グローバル ~/.claude/ フォルダの中身
ホームディレクトリの ~/.claude/ は、すべてのプロジェクトに適用される個人設定を管理する場所です。中身を詳しく見てみましょう。
~/.claude/CLAUDE.md
すべてのClaude Codeセッションで読み込まれる個人的な方針です。プロジェクトに関係なく常に適用したいルールを書きます。
# 個人設定
## コミュニケーション
- 会話・説明は日本語で行う
- コード・コミットメッセージは英語で書く
## コーディングの好み
- 常に型定義を先に書く
- テストを書いてから実装する
~/.claude/projects/
プロジェクトごとのセッション履歴と自動メモリが保存されます。Claude Codeが「前回のセッションで何をしたか」を覚えておく場所です。この中身は自動的に管理されるので、手動で編集する必要はありません。
~/.claude/commands/
プロジェクトを横断して使いたい個人コマンドを置く場所です。ここに置いたコマンドは、どのプロジェクトでも /user:xxx で呼び出せます。
実践セットアップ -- 5つのステップ
ここまでの知識を使って、実際にセットアップしてみましょう。ステップ1から順番に進めてください。
ステップ 1: CLAUDE.md を自動生成する
最も簡単な始め方は、Claude Code に自動生成してもらうことです。
claude
Claude Codeが起動したら、セッション内で以下を入力します。
/init
Claude がプロジェクトのコードを分析して、CLAUDE.md の雛形を自動生成します。生成されたファイルを確認し、不要な部分を削除、足りない部分を追加しましょう。
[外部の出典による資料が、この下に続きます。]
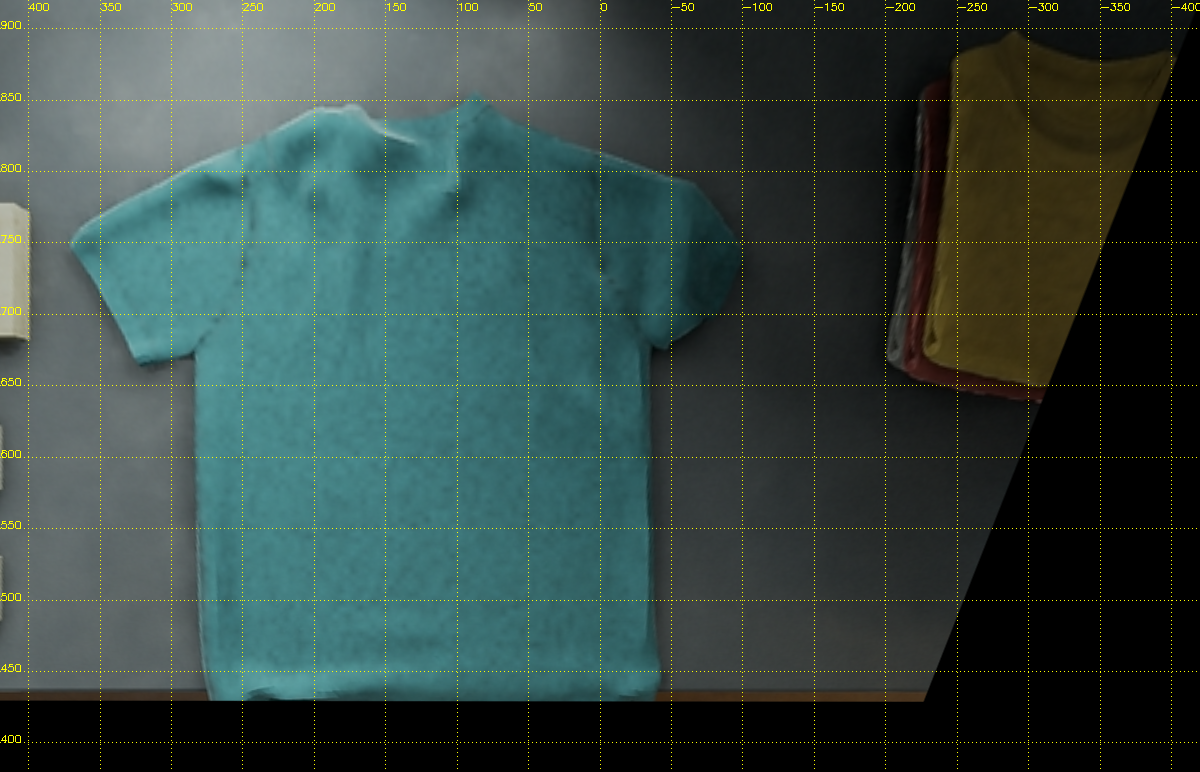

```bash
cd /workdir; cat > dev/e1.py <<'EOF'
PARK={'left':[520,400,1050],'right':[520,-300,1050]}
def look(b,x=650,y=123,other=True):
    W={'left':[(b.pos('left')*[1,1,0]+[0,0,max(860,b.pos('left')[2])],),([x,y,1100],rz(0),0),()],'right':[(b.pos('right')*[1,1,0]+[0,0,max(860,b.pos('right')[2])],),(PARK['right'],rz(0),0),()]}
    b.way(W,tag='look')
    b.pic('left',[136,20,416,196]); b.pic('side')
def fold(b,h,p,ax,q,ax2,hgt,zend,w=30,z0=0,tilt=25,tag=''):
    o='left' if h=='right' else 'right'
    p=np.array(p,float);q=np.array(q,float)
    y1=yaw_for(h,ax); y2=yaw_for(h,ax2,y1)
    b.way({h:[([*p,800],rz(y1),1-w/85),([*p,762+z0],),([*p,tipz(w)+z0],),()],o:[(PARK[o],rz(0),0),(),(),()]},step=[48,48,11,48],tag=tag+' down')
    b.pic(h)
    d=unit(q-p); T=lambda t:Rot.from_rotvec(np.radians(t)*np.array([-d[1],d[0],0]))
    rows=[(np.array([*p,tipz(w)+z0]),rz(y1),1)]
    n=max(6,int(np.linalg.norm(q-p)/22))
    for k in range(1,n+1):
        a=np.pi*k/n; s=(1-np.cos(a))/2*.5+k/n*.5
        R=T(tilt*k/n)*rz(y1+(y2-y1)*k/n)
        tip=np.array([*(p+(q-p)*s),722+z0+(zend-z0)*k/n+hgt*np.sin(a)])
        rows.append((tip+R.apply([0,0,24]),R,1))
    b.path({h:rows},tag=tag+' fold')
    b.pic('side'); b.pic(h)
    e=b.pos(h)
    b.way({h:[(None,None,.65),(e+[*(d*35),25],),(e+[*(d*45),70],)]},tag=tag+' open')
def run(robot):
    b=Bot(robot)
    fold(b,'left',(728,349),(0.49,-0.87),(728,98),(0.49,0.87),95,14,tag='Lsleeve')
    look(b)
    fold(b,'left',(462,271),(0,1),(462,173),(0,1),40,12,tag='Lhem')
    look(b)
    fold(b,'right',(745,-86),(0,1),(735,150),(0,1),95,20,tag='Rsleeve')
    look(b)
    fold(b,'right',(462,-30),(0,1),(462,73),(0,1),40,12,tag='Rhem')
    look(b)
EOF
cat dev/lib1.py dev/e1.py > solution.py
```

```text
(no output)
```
ステップ 2: settings.json で権限を設定する
.claude/settings.json を作成し、最低限の権限設定を行います。
mkdir -p .claude
touch .claude/settings.json
以下をコピーして貼り付けてください。プロジェクトに合わせて allow の中身を変更します。
{
"permissions": {
"allow": [
"Bash(npm run *)",
"Bash(git status)",
"Bash(git diff *)",
"Bash(git log *)",
"Read",
"Write",
"Edit"
],
"deny": [
"Bash(rm -rf *)",
"Read(./.env)"
]
}
}
ステップ 3: よく使うコマンドを1〜2個作る
mkdir -p .claude/commands
まずはコードレビューコマンドを作ってみましょう。
touch .claude/commands/review.md
中身を書きます。
現在のブランチと main ブランチの差分を確認し、
バグ・セキュリティ・パフォーマンスの観点でレビューしてください。
`git diff main...HEAD`
これで /project:review が使えるようになります。
ステップ 4: ルールが増えたら分割する
CLAUDE.md が長くなってきたと感じたら、ルールを .claude/rules/ に分割します。
mkdir -p .claude/rules
CLAUDE.md からコーディング規約の部分を切り出して、別ファイルにします。
touch .claude/rules/code-style.md
切り出した内容を code-style.md に移動し、CLAUDE.md からはその部分を削除します。.claude/rules/ 内のファイルは自動で読み込まれるので、特別な設定は不要です。
ステップ 5: 個人設定を追加する
touch ~/.claude/CLAUDE.md
プロジェクトに関係なく、常に適用したい個人的な好みを書きます。
# 個人設定
- 会話・説明は日本語で行う
- コミットメッセージは英語で書く
- コードにコメントを書くときは日本語にする
ステップ1〜3を設定するだけで、Claude Codeの生産性は大幅に向上します。ステップ4(ルール分割)と5(個人設定)は、使い込んで必要性を感じたときに追加すれば十分です。skills/ や agents/ はさらに上級者向けなので、まずはここまでのステップを確実に押さえましょう。
まとめ
.claude/ フォルダは、「あなたが誰で、プロジェクトが何をし、どのルールに従うべきか」をClaudeに伝えるための仕組みです。
この記事で解説した内容を振り返ります。
| ファイル・フォルダ | 役割 | 最初に必要? |
|---|---|---|
| CLAUDE.md | Claudeへの取扱説明書。最も重要 | はい |
| settings.json | 権限の許可・拒否を設定 | はい |
| commands/ | スラッシュコマンドを自作 | おすすめ |
| rules/ | ルールを分割管理 | CLAUDE.mdが長くなったら |
| skills/ | 自動起動ワークフロー | 上級者向け |
| agents/ | 専門サブエージェント | 上級者向け |
CLAUDE.md が最もレバレッジの高いファイルです。 まずそこを正しく設定しましょう。他のすべてはその最適化です。
明確に定義すればするほど、Claudeの修正に費やす時間が減り、有益な作業に充てる時間が増えます。